Vinnie Ream's Statue of Lincoln

To get a healing break from the images of chaos and violence in public spaces, I've been trying to take a minute to focus on the beauty of the art in the Capitol building, which I remember making a pilgrimage to see with the same kind of reverence that I have experienced in cathedrals.

A full-figure marble statue of Abraham Lincoln is one of the large sculptures in Statuary Hall, and there's a remarkable human story behind it.

The sculpture was commissioned by Congress from an 18-year-old young woman named Vinnie Ream.  According to the Capitol campus's art curators:

"Ream had previously shown her ability to depict the president in a bust that she created from life in Washington. Her selection, however, was accompanied by controversy because she was young, female, and had friendships with members of Congress."

She developed the sculpture first in plaster as was the practice. In the sculpture, Lincoln's right foot is forward and he's holding a copy of the Emancipation Proclamation. His head is tilted forward with a serious expression. 

But Ream's sculpture was almost destroyed. During the impeachment trial of Andrew Johnson in 1868, her family played host to Senator Edmund G. Ross. Ross was the Senator who broke with his party to vote against the removal President Andrew Johnson after he was impeached by the House. 

According to Wikipedia, "she was almost thrown out of the Capitol with her unfinished Lincoln statue, but the intervention of powerful New York sculptors prevented it."

Ream was a prodigious talent. She had trained with sculptor Clark Mills and with Luigi Majoli in Rome and with Léon Bonnat in Paris. She brought the Lincoln sculpt in Rome, where it was carved from Carrara marble with the assistance of Italian stone carvers. The finished statue was brought across the Atlantic and unveiled in 1871. 

After her early period of sculpting she had a 40 year gap in her productivity as she took on the obligations of being a wife and mother.

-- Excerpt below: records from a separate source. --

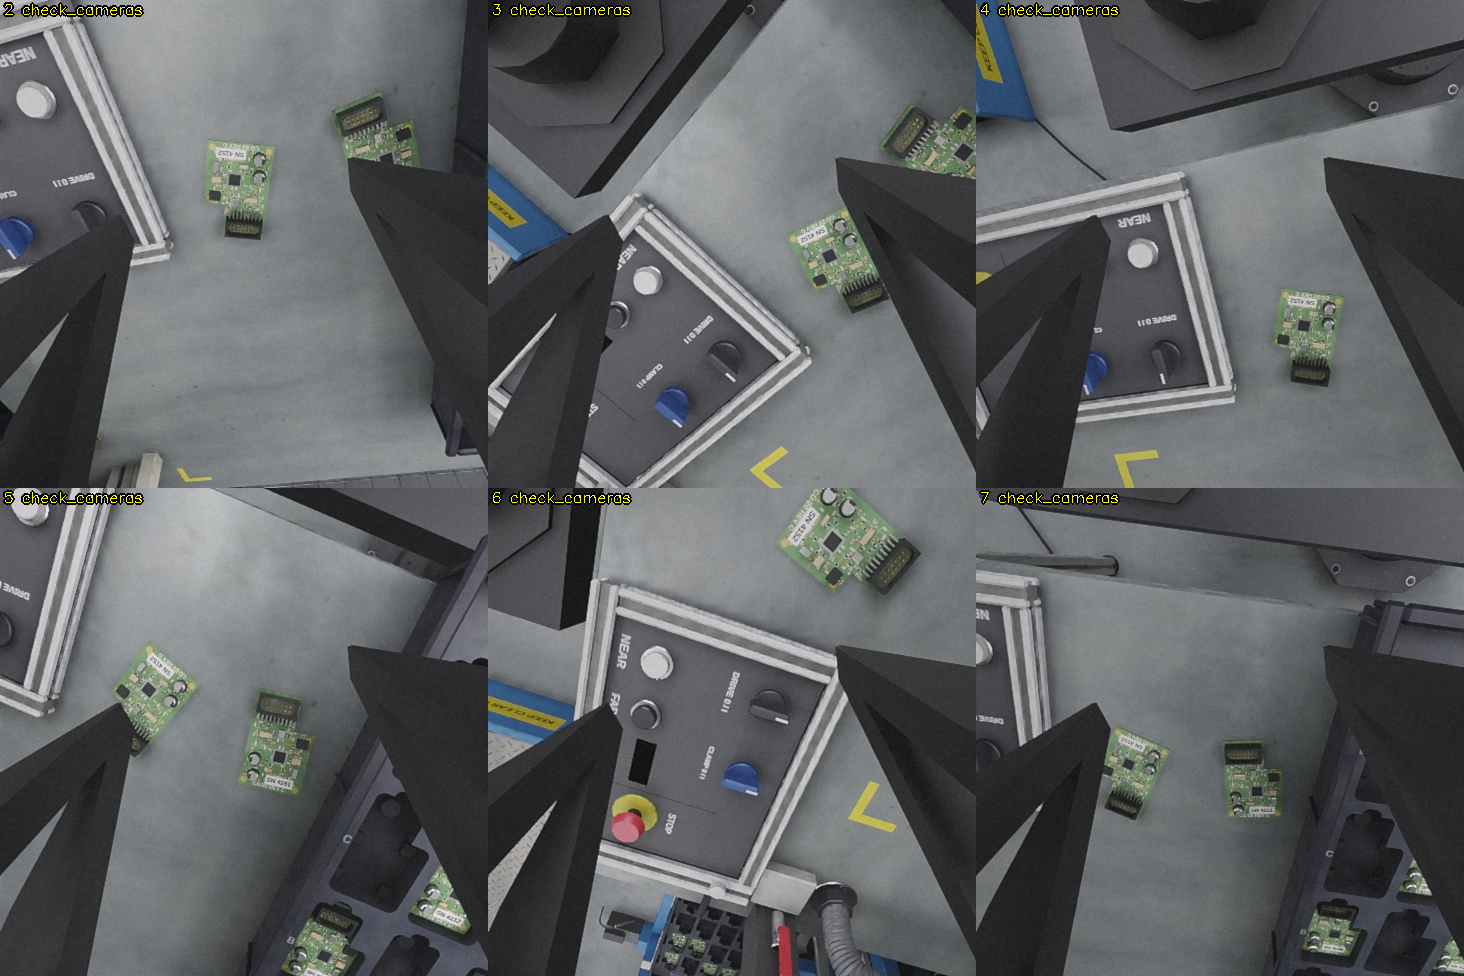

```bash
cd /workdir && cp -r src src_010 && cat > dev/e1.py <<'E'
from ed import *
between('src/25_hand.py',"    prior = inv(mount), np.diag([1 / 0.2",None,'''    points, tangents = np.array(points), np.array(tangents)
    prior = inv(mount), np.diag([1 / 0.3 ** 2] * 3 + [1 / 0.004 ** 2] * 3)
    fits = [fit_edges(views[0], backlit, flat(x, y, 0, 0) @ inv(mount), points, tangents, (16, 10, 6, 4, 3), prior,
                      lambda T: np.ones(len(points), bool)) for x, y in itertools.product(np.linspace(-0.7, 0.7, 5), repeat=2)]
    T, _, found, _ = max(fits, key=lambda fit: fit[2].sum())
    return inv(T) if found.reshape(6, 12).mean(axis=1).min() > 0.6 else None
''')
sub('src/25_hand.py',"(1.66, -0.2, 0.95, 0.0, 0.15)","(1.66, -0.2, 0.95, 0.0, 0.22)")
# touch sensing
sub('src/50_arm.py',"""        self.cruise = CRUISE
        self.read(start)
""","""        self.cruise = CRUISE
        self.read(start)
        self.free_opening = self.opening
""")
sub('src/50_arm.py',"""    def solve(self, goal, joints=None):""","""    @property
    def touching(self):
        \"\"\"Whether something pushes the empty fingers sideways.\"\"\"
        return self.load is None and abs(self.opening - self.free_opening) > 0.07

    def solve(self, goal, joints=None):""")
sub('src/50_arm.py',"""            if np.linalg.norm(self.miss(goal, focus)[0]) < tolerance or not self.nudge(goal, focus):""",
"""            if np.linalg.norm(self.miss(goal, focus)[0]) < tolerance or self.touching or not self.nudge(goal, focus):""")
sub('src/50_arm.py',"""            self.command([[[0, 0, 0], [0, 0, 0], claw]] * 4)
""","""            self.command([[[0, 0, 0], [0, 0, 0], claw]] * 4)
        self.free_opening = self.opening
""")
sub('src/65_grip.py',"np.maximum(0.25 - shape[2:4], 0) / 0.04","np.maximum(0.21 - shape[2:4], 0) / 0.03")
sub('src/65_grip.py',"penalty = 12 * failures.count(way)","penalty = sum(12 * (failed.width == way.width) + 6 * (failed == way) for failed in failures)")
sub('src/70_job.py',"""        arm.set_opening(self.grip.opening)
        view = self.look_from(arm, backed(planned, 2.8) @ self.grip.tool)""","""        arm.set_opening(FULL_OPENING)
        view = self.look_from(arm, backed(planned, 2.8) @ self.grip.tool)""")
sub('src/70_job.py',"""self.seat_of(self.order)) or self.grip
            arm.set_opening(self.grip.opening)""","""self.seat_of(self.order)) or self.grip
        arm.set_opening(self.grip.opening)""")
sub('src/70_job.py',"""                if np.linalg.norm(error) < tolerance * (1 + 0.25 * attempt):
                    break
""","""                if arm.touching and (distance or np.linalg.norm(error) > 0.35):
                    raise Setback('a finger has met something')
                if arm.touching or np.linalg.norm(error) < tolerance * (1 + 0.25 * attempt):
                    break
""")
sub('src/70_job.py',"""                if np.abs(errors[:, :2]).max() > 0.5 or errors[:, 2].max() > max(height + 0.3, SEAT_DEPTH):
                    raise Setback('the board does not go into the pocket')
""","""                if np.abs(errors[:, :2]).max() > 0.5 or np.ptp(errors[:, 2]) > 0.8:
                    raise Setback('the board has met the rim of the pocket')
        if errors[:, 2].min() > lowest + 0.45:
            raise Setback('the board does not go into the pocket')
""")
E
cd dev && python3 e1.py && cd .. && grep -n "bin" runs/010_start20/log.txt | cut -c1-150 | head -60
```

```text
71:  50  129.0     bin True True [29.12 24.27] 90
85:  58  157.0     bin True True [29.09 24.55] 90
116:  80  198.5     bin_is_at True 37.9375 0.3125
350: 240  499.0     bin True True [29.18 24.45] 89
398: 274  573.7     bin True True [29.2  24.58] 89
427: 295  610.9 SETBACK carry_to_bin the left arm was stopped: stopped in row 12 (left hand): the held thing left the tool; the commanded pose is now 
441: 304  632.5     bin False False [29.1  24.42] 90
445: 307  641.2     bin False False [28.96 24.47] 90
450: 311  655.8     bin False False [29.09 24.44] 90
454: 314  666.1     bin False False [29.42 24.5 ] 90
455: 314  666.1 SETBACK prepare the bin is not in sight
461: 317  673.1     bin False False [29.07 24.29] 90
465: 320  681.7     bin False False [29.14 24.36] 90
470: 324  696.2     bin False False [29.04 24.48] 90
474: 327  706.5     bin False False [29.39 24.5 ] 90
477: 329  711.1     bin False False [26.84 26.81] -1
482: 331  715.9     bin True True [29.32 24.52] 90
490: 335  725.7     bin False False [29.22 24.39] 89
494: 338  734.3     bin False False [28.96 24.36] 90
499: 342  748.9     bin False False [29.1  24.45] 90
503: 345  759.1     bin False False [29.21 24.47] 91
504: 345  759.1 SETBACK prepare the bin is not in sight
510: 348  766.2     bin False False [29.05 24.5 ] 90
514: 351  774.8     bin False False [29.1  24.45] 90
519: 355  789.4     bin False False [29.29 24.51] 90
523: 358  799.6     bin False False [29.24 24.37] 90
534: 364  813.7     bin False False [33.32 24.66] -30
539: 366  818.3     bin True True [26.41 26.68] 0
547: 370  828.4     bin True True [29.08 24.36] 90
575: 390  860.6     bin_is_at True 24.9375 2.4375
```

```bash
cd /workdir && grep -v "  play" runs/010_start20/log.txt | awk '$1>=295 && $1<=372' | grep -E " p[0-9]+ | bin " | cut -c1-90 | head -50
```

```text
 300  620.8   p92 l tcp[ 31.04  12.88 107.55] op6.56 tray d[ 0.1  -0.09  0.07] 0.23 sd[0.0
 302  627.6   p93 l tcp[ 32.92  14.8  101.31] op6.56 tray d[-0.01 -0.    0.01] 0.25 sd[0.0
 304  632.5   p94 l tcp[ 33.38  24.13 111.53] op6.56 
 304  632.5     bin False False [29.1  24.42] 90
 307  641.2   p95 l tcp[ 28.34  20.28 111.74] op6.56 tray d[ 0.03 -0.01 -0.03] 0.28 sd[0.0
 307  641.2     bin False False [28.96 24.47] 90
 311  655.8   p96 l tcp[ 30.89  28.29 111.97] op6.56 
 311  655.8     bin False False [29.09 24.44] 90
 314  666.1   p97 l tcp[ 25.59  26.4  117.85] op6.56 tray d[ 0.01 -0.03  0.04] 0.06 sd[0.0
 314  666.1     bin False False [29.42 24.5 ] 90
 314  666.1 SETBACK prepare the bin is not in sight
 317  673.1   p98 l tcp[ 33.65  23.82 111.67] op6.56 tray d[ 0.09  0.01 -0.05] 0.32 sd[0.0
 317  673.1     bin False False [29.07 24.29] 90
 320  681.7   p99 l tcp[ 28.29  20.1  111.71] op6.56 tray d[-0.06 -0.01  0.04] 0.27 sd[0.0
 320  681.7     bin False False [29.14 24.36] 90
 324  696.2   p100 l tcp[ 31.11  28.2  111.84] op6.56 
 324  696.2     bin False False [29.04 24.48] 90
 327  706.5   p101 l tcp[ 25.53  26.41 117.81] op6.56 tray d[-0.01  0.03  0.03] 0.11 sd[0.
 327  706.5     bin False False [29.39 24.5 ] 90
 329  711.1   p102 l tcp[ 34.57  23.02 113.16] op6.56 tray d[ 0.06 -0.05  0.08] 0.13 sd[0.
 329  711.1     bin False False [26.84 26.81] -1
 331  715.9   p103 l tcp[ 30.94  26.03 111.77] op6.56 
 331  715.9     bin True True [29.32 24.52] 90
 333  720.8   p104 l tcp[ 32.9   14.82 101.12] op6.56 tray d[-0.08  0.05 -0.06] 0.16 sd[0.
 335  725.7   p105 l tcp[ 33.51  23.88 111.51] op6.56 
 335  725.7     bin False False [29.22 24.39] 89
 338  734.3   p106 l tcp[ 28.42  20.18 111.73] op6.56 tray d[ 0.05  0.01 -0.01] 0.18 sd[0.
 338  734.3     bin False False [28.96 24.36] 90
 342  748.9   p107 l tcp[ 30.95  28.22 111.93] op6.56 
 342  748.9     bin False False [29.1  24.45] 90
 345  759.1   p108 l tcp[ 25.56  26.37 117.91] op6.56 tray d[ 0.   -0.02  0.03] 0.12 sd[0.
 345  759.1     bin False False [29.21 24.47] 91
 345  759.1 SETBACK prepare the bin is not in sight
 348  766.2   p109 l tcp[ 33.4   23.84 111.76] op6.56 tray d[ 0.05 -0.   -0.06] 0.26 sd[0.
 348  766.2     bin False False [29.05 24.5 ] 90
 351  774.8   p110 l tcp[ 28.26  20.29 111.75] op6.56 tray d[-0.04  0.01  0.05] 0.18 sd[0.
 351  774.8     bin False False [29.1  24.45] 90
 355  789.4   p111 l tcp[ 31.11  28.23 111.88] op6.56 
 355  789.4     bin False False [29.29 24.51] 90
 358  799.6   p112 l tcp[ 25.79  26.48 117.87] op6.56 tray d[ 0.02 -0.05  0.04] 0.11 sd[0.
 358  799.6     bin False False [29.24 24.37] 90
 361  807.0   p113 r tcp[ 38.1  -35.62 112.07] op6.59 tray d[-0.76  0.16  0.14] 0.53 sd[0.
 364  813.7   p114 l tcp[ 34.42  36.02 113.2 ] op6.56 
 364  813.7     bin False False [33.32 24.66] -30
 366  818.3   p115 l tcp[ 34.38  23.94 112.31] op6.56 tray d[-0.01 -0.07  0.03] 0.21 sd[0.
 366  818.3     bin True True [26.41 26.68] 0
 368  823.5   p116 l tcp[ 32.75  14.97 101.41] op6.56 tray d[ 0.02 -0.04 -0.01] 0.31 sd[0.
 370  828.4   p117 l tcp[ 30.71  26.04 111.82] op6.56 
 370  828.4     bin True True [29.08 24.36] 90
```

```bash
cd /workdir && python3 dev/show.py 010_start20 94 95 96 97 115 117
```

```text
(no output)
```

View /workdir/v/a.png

"When she married Lieutenant Richard Hoxie in 1878, he imposed restrictions on his wife's work as a sculptor. Their son, also named Richard, was born in 1883. In addition to her work in the U.S. Capitol, Ream's sculptures include her statue of Admiral David G. Farragut (1881) at the well-known Washington landmark, Farragut Square. Ream died in 1914 in Washington, D.C. Her grave in Arlington Cemetery is marked by a replica of her sculpture Sappho."

Wikipedia on Vinnie Ream

More from the Capitol campus's art curators


Susan Krzywicki said...

Soooo many things to think about in this post. Thank you for sharing it. That statue, in and of itself, is a beacon of calm.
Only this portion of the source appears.